Friday, April 11, 2014

Revelations on 11/04/2014

Dear friends,
Today I encouraged myself to have little courage to share His revelations. I have made four points which touched my heart yesterday.
1)      Before explaining this, I need to explain to you about, what my realization about “adultery”. I will write about this in different column. I testify that, I am an adulterer, not physically, but by my thoughts. I have been barbarous in my thoughts. As I felt the touch of God, I always knew that there is hope for me. I made Lord wept again and again, but he never left me. Adultery is not one thing, which comes with mixed sins, an adulterer has to cope with

a)      Deceiving attitude
b)      Lies
c)       Envy
d)      Angry
e)      Hippocratic
f)   Steeling
and many more. I have all these things in me. Thank’s to the Lord for making me to realize my sin. So, on restitution for this, He made me to realize from James 2:20You foolish person, do you want evidence that faith without deeds is useless?James 2:24You see that people are justified by what they do and not by faith alone”.
We have to show faith in every small action of ours.
Conclusion: As I felt that adultery is mixed sins, faith on other hand also need to be shown as in mixed actions in order to receive salvation.
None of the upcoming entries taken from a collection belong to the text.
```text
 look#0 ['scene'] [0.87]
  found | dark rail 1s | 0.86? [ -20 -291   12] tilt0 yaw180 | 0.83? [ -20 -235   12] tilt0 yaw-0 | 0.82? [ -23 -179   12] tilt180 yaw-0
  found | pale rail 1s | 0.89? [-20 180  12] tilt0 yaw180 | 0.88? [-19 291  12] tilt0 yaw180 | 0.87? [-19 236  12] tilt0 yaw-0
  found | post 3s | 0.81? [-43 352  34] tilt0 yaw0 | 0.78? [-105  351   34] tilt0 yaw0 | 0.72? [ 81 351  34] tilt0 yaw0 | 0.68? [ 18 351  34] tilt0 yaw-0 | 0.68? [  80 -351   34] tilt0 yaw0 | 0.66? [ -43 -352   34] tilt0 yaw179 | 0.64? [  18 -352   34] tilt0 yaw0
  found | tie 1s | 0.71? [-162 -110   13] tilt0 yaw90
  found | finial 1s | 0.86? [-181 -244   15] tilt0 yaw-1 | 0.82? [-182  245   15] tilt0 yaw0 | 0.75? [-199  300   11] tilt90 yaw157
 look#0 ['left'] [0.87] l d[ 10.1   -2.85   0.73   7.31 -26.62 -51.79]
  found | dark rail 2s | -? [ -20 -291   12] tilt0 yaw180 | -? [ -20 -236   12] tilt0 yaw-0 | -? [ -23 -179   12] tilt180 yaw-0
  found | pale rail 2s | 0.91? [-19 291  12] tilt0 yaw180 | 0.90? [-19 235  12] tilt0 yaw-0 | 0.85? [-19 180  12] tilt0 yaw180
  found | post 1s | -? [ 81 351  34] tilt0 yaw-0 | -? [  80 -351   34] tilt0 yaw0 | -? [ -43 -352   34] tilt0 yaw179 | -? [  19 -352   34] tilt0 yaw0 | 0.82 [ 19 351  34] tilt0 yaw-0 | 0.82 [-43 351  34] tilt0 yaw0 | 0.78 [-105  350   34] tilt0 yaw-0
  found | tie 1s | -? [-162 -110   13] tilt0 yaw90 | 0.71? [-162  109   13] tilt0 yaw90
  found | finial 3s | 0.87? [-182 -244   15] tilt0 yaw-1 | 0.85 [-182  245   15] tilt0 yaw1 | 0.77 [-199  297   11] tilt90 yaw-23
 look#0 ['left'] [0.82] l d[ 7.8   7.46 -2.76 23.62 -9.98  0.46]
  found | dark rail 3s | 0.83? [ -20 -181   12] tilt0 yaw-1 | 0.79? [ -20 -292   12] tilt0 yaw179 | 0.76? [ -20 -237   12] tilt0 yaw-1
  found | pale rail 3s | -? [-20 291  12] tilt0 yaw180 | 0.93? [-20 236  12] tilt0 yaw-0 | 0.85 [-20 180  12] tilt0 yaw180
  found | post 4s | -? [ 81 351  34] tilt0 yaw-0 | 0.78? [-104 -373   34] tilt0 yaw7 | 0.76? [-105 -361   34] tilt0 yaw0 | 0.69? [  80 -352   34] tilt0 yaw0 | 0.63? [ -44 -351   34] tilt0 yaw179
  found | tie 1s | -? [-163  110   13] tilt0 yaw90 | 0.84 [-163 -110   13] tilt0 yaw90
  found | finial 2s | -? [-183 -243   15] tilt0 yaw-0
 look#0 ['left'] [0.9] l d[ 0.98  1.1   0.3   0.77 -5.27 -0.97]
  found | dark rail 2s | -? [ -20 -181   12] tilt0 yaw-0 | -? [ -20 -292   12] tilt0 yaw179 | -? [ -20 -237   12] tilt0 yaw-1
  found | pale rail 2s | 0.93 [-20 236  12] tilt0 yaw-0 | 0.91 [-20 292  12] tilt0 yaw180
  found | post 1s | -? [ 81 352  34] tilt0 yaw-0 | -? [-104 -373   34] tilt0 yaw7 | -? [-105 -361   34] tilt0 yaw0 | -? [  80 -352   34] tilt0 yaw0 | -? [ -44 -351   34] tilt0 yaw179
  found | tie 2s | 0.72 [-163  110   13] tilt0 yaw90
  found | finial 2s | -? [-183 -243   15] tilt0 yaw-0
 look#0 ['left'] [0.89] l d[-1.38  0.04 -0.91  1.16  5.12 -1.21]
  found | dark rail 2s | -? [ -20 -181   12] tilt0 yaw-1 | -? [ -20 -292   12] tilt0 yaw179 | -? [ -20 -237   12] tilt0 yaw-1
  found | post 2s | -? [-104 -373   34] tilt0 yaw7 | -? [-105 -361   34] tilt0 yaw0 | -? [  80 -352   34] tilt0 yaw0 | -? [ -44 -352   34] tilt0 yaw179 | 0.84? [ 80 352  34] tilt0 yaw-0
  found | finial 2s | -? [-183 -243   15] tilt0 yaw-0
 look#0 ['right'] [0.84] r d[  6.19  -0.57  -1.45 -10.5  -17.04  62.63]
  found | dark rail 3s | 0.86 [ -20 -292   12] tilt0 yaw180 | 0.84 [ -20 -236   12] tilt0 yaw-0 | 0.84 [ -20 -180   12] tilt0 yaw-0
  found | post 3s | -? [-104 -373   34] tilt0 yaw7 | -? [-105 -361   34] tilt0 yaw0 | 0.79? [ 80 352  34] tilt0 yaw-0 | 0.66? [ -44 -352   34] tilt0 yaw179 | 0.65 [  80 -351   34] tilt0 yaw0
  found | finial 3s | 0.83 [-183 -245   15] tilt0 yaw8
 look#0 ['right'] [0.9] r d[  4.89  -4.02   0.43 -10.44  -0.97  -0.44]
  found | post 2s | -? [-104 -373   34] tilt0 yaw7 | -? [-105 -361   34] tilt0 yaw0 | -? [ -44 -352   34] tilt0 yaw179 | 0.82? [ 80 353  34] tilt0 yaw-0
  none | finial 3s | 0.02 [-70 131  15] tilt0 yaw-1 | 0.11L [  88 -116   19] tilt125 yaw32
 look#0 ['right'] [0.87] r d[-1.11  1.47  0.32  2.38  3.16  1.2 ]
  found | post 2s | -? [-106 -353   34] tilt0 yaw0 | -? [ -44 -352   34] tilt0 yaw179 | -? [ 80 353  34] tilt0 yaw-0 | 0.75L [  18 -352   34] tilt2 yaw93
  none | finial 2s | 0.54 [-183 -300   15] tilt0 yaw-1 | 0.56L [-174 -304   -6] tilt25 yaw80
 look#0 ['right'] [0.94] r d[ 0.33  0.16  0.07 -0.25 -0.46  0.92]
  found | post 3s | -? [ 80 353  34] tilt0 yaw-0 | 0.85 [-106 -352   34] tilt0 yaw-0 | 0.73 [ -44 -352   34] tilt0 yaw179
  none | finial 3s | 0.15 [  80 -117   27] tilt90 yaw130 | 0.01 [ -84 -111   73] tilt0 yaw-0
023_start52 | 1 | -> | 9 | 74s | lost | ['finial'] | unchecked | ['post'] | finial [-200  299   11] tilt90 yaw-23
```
Adultery in all forms = Faith in all form => Salvation.

2)      When I have read 2 Peters 3:8With the Lord a day is like a thousand years, and a thousand years like a day”, I felt very encouraged. It’s like someone encouraging/telling us the real experience.

3)      Last Sunday, I have become desperate all of a sudden when one of the brother in church raised a topic of my desired job. He introduced me to well-known person. I have become so desperate, I been pleading him in an enticed/clever way. After that, when I came home, for 6 days it’s been popping up in my mind again and again. I been questioning myself, why I did like that ! I felt like totally ashamed. Finally I realized that I have sinned, and I need to forgive myself for it. It’s been difficult to realize that I have to forgive myself.

I did it, and I am free. So, keep watch-e upon things which we need to forgive ourselves.

I pray that those read be blessed mightily..

Cheers.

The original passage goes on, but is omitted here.